How we come to know a thing is a curious amalgam of experience, perception, interpretation and its assimilation with what we believe we already understand.  Though we assume our world view to be comprised of astute observation and cool rationality, it’s just as likely to be the product of magical thinking about how do the car keys teleport themselves into the fridge or mitigating factors like why one attracts more than their fair share of idiot drivers on the way to an important engagement. Some theories posit that there is an absolute reality that we can come to know in its basic forms, like time, space and energy. This view suggests that these forces intersect and reveal some representation of “reality” to us. Scientists sometimes refer to this act as “unlocking the secrets of nature.” That is, the world shows itself to us if we are paying attention.

Yet other views suggest that it is our biases and predispositions in our encounters with the world that determines not only how we come to know, but what we know. So, for instance, if a person is raised in the countryside, they may view city life as chaotic even though urban centers typically accommodate much larger groups of people in a much smaller spaces than rural areas. In this view, we project our own biases onto the world. “Reality” is a product we manufacture in our mind and culture. As the New Age gurus say, “You will see it when you believe it.”

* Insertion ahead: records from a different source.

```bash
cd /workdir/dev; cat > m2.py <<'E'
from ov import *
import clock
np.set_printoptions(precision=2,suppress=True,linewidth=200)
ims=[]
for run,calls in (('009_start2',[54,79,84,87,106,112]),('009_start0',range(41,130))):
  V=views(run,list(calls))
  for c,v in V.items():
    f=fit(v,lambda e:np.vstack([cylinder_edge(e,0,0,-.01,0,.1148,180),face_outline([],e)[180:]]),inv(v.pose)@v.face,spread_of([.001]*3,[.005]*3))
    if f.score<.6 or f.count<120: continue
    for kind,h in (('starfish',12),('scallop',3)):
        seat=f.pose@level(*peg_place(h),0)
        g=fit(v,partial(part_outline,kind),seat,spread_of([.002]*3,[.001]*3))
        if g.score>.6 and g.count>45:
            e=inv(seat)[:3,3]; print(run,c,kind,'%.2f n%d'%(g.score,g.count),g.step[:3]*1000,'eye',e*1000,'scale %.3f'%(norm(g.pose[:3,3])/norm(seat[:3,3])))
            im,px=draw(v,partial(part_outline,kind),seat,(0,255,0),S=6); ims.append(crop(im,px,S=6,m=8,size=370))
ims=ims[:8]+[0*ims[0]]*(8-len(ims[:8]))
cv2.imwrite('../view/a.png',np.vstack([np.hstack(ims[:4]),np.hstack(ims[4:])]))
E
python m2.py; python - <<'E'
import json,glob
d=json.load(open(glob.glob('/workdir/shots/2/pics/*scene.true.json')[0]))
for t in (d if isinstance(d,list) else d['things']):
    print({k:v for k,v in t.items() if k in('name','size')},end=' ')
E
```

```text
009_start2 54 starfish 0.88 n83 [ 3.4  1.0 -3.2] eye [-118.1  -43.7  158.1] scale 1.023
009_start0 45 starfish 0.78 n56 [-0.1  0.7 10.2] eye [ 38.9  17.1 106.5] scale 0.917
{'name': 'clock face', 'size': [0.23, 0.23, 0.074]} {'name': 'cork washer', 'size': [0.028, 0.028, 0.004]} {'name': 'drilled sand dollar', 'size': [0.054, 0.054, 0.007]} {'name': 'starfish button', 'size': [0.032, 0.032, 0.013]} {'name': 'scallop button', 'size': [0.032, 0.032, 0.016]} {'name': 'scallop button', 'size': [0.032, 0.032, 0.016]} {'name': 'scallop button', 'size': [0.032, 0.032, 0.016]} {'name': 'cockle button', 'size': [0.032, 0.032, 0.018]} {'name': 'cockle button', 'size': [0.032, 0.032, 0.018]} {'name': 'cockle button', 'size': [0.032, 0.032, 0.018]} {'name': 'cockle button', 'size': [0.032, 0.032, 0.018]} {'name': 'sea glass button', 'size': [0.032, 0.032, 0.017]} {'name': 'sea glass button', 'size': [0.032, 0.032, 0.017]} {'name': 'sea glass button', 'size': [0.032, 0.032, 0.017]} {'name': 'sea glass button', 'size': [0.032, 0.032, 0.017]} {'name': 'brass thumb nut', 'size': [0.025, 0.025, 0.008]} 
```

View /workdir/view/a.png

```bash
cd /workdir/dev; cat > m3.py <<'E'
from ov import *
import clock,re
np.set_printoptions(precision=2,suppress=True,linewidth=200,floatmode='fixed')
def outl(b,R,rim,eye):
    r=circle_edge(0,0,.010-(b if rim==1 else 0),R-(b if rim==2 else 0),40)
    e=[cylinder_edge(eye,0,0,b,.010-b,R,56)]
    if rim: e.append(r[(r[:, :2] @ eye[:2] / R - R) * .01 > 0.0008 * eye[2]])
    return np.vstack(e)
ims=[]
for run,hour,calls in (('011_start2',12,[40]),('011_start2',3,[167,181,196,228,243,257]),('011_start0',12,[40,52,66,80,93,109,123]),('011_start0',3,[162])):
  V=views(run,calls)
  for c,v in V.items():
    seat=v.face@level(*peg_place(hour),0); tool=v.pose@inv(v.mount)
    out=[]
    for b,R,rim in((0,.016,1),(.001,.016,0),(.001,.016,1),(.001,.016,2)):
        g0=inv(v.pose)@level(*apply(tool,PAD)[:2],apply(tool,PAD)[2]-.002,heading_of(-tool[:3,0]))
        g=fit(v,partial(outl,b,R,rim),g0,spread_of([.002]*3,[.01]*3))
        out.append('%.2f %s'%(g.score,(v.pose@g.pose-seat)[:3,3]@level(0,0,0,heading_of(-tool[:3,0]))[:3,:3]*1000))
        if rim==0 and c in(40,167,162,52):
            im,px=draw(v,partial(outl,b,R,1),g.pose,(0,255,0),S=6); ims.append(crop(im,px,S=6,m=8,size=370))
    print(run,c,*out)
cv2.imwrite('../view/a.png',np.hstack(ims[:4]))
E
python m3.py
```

In order to integrate these seemingly antagonistic perspectives, we must re-view them in the context of each other. While we may safely assume the existence of an objective world it is at best difficult to comprehend it in its totality given our precarious subjective experience of swimming in the middle of it. Conversely, to assume our own subjective experience determines the reality of the objective world is to believe that we may walk on water just by believing it so.  What is needed is a way to integrate the subjective with the objective – our Self within our world and vice versa. Let us suppose that both are in perpetual process of being and becoming from evolution to revolution. While our world is in such flux and flow that we may not step in the same river twice we may represent these dynamics with fixed and eternal structures to describe and define them: Numbers, directions and physics. These oppositions or pairs of contrary properties, North or South, East or West, are not the unified reality of the world in itself, but they do provide us with the ability to make maps and make sense of our journey in it. They guide us from here to there.

We name the imperceptible forces that move through our world and describe them with structure and rules but they are not tamed as such for we have limited powers to make them better or worse. We give these ambiguous and ubiquitous forces names like the Market, the People, and the Spirit of the Age. The enigmatic philosopher Hegel called this creative power geist, a German term that roughly translates as spirit-mind, because self aware it progresses through the acts of Man across history towards its own freedom.  We characterize these forces as anthropomorphic because we experience them living and conscious presence in our lives. When this view is taken too far, the result is necromancy or primitive superstition where everything appears to be a sign and faith and folly become indistinguishable. But when tempered with reason, we can discern the authentic patterns and energy that flow around and within us.

The Ancient Greeks called this essence or underlying reality hypostasis, meaning the stable order below the surface of all that changes. This foundation is apparent to neither eye nor ear and can only be contemplated in the curio of the mind. While we may never know the essence of these implicit forces, we can discern some of their key functions and attributes and apply them to our own development. More so, we can seek out situations where growth is most favorable and apply practices that are most appropriate. Growth is a complicit progression from demand to expand from sought to wrought. That is what we will endeavor here.